Brasilidade

Duas caras mostra bem que o incômodo da Globo cresce na mesma proporção que a audiência das novelas da Record. Vidas opostas, o mais recente sucesso da emissora do bispo Macedo, apostou na exibição da marginalidade com pouca maquiagem, com cenas violentas e o cotidiano sangrento da Favela do Torto. Aguinaldo Silva, que ensaiou em Senhora do destino apresentar uma pequena comunidade de casebres na Baixada Fluminense, agora, de forma mais didática, faz quase um estudo anatômico das etapas e dos porquês do surgimento de uma favela.

As novelas de Aguinaldo sempre apresentam esse explícito quê de brasilidade. Habilidoso em expor questões sociais em seus folhetins, o autor passeia com segurança ao apresentar realidades opostas, desde as futilidades quase cômicas da perua emergente da Barra até os simplórios operários nordestinos. Estes habitam uma milionária cidade cenográfica de R$ 3,6 milhões construída no Projac. Lá, passam-se todas as cenas da fictícia Portelinha.

O começo da construção da comunidade, no início dos anos 80s – primeira fase da trama -, remete aos primórdios da edificação da primeira favela do Brasil, no Morro da Providência, no Rio, no início do século passado, pelos sobreviventes da Guerra de Canudos. Na ficção, Aguinaldo enfoca mesmo os que sobrevivem na ambiciosa guerra pelo poder, apresentada no primeiro capítulo, que contou com média de 40 pontos e 60% de participação. E quem mais se destaca é Antônio Fagundes, totalmente imbuído de Juvenal, o líder comunitário e o maior destaque da trama até então.

Mas além dos sombrios tapumes deste núcleo quase desabrigado, apresentado através de uma direção correta de Wolf Maya – mas com poucas inovações -, o autor aposta no dramalhão mais rasgado e folhetinesco. É como se a própria novela tivesse duas caras. Uma, de novelão clássico, com questões sociais e temas mais consistentes. E outra, mais romântica, protagonizada pela sofrida Maria Paula. A personagem de Marjorie Estiano quase se afoga em tantas lágrimas. Órfã após um trágico acidente com os pais, a rica adolescente cai na já batida história dos golpistas e fica na miséria. Dalton Vigh, como Adalberto, até convence como o grande vilão que justifica suas falcatruas pela apologia ao crime que seu pai exercitava durante a infância do filho.

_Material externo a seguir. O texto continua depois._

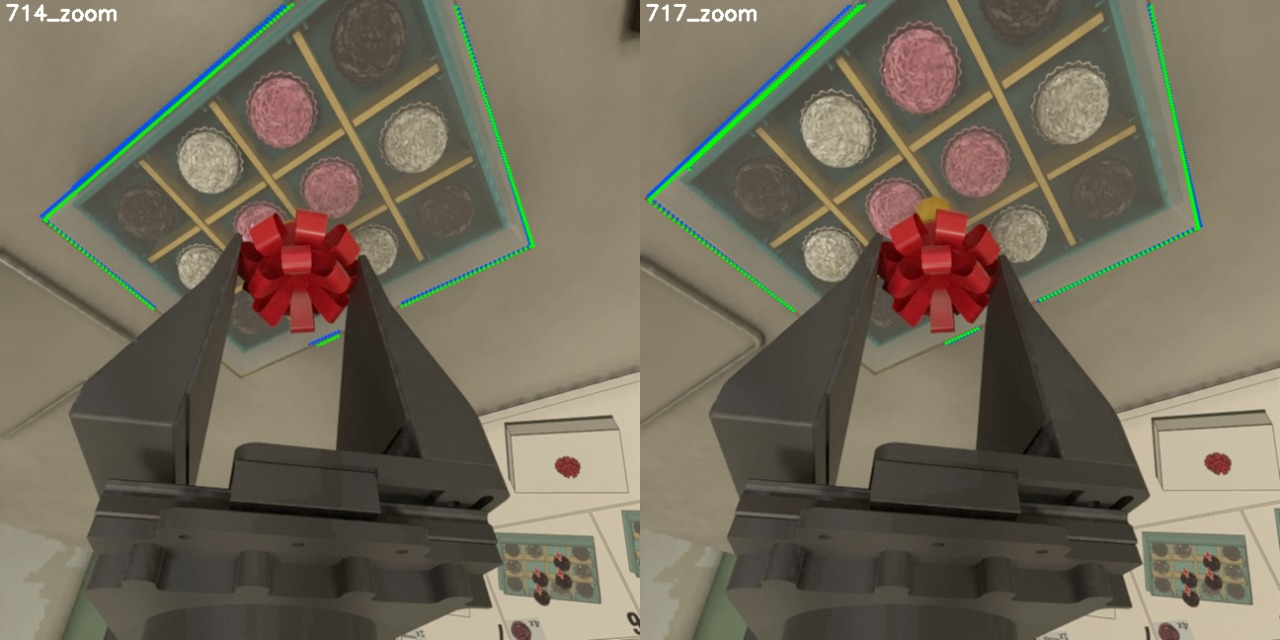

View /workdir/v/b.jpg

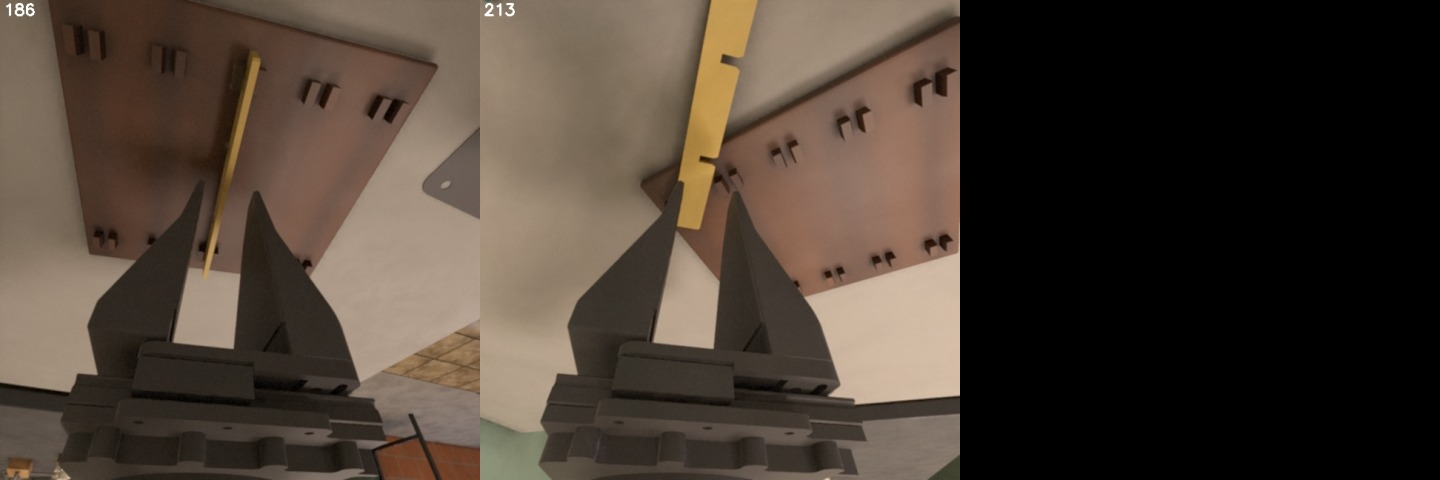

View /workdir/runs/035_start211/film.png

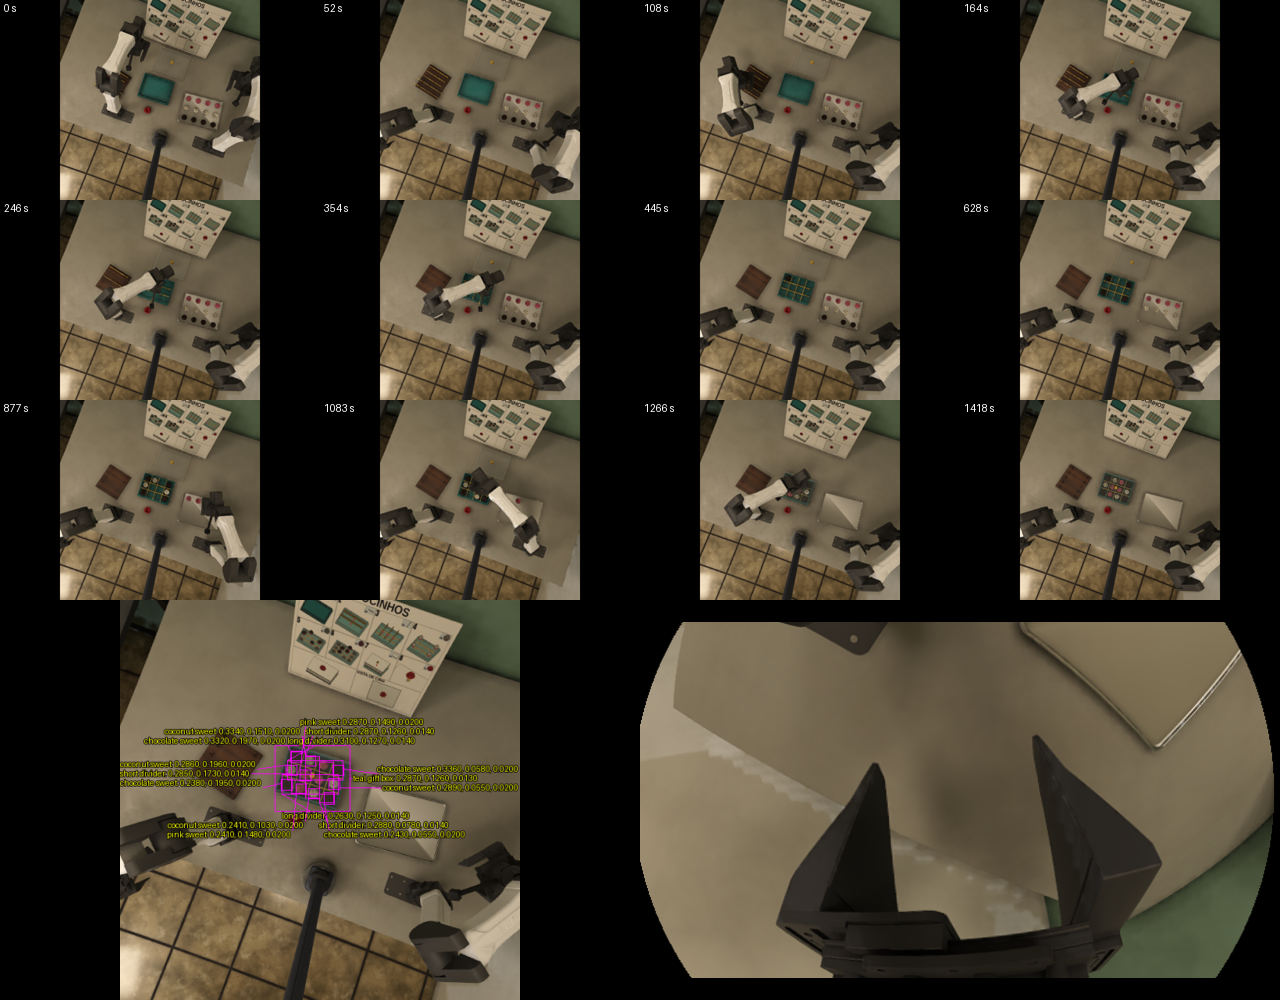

Com atuações coerentes, mas longe de serem extraordinárias, os núcleos mais ricos ainda não conseguem colorir a temática cinzenta da trama. Afinal, um dos objetivos é mostrar uma seca e inóspita realidade num horário onde as pessoas necessitam justamente esquecer a primeira página dos jornais. Chegar em casa após o bombardeio diário de tragédias e conflitos sociais e ainda ter de encarar conflitos lacrimosos numa produção que deve priorizar o entretenimento chega a ser desgastante.

Principalmente depois de Paraíso tropical, onde a própria abertura, com belas tomadas aéreas de Copacabana, já era um bálsamo para se entrar no encantado mundo glamouroso de Gilberto Braga. Nos próximos meses, resta a tomada aérea de maquetes de barracos. Sai de cena o glamour para dar lugar à ficção hiper-realista. Aguinaldo recorre, é claro, a um pouco de anestesia romântica. Mas carrega nas tintas de antigas notícias recortadas, que tanto o inspiram, ao fazer o retrato de um Brasil em preto e branco.